When Glacier Point Road is closed, there is only one way to get up to Glacier Point and that is to hike up the hill. We headed up the 4 Mile Trail, gaining 4,000′ of elevation. It is a tough workout but the views are well worth it. But there is more! We continued hiking 1 ½ miles further up the hill to Sentinel Dome.
Where: Yosemite National Park
Distance: 12.3 Miles
Elevation Range: 3,964′ – 8,114′
Date: November 30, 2013
Highlights: This is a hard hike, gaining about 4,000 feet of elevation in about 4 miles. Along the switchbacks, there are some great views of Yosemite Valley, reflections in the Merced River and the water flowing over Yosemite Falls revealed a rainbow for us.
We had great views at Glacier Point and Sentinel Dome, looking into Tenaya Canyon, Half Dome and the high country that is a little tough to reach at this time due to Tioga and Glacier Point Roads being closed.
Also, I am guessing that this is enough of a strenuous hike to work off the 2 pieces of pecan pie I ate at Thanksgiving.
We parked at the 4 Mile Trail trailhead, which is on Southside Drive just west of the Swinging Bridge. This is a small parking area and if it is full you can park at the Swinging Bridge Parking Lot and walk to the trailhead.
The 4 Mile Trail is an old trail, about 130 years old and has been reworked and improved over the years. The length of the hike from the Yosemite Valley to Glacier Point is now 4.7 miles one way. Just want you to know this little fact when you discover that you aren’t at the top yet and your GPS says you have climbed 4 miles.
We hadn’t started up the trail too far when we were greeted by this friendly Steller’s Jay. It is always possible that he was looking for a handout but I like to think that he was saying howdy.
The trail has many switchbacks but it is steep, no way around that. There are many areas along the trail where you can get some great views in all directions. We were treated to Yosemite Falls starting to show a little water after been dry. We even saw a little bit of a rainbow reflected off of the falls.
Looking down into the valley, we could see El Capitan reflected in the Merced River.
Looking into the west side of Yosemite Valley, we could see the early morning sun hitting the peaks.
This is the magnificent view that greeted us when we made it to Glacier Point.
If you haven’t been to Glacier Point, you should take a look at the sign and relief map that point out the various peaks that you can see from this spot.
I zoomed way in on Nevada Falls to see a few people standing on the bridge. Can you spot them?
I am going to share one of my secret picture taking spots with you but you need to promise to not tell anyone. At Glacier Point, near the amphitheater, there is a rock that juts up.
It isn’t a very big rock but if you position your friends at the top, then frame the picture in order to capture Half Dome behind or to their side, and start the bottom of the picture about half way up that rock, you will get a shot that makes it appear as if your friends are hanging out on a great big ledge.
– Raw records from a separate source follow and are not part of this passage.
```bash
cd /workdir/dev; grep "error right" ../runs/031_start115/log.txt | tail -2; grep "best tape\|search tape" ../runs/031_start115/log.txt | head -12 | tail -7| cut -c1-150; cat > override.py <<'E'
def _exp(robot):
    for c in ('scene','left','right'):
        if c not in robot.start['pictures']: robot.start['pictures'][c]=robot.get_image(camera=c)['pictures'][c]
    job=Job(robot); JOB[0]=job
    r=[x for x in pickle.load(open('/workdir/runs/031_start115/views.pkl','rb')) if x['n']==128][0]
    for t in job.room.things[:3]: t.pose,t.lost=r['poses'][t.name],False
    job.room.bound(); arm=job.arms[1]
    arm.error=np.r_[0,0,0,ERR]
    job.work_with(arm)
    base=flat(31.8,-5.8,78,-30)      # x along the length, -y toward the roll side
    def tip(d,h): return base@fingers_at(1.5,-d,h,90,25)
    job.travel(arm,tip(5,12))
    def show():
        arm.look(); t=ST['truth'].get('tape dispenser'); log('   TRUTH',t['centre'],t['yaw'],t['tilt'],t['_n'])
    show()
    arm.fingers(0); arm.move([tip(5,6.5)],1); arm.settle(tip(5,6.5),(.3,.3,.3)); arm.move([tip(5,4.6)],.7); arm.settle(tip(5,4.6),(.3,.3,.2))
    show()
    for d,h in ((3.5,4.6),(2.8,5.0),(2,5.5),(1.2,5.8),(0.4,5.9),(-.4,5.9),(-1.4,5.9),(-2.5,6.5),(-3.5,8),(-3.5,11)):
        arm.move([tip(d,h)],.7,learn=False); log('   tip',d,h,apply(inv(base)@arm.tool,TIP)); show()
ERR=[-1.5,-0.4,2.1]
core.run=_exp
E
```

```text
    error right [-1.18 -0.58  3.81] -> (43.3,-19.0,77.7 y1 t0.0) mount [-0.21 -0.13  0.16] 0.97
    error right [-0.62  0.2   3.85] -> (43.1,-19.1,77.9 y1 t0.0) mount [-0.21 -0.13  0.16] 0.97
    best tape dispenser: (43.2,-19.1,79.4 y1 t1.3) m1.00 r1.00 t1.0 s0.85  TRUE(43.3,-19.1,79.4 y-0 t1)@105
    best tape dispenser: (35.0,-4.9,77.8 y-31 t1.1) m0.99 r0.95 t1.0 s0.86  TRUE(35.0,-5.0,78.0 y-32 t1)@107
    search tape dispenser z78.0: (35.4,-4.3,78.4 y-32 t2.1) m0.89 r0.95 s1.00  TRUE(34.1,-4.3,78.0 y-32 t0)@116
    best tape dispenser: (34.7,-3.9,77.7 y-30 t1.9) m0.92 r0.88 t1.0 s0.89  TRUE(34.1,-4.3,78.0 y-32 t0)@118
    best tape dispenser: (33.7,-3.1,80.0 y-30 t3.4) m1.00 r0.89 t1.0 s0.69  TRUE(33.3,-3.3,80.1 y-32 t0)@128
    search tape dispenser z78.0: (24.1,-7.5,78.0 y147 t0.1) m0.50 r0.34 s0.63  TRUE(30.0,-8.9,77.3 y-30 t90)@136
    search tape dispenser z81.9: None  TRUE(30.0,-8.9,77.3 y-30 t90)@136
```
Give it a try for yourself!
After relaxing at Glacier Point and taking a few pictures, we headed another mile and a half up to Sentinel Dome for our lunch spot. There was still some snow and ice on this trail.
I hurried up to the top of Sentinel Dome to capture our hiking gang make it to the top, climbing up the rock dome with patches of snow.
I love it when the potholes in the rock have water or ice in them. It is fun to try and catch reflections and frame the scenery in them.
We had Sentinel Dome to ourselves. What a great lunch spot!!
The view was amazing no matter which direction you turned.
Gail Gilbert captured this picture of me on top of Sentinel Dome, happy to have accomplished this strenuous hike and worked off some of those pieces of pecan pie that I had at Thanksgiving, but most happy to see this incredible view of the high country.
If you would like to give this trail a try, don’t wait too long because the 4 Mile Trail is closed during the winter. It can get pretty icy in spots and just isn’t safe. Speaking of safety, be sure and bring lots of water to drink and wear good shoes. This is a tough hike and not for everyone. The good news is that Glacier Point is real easy to get to when the Glacier Point Road is open.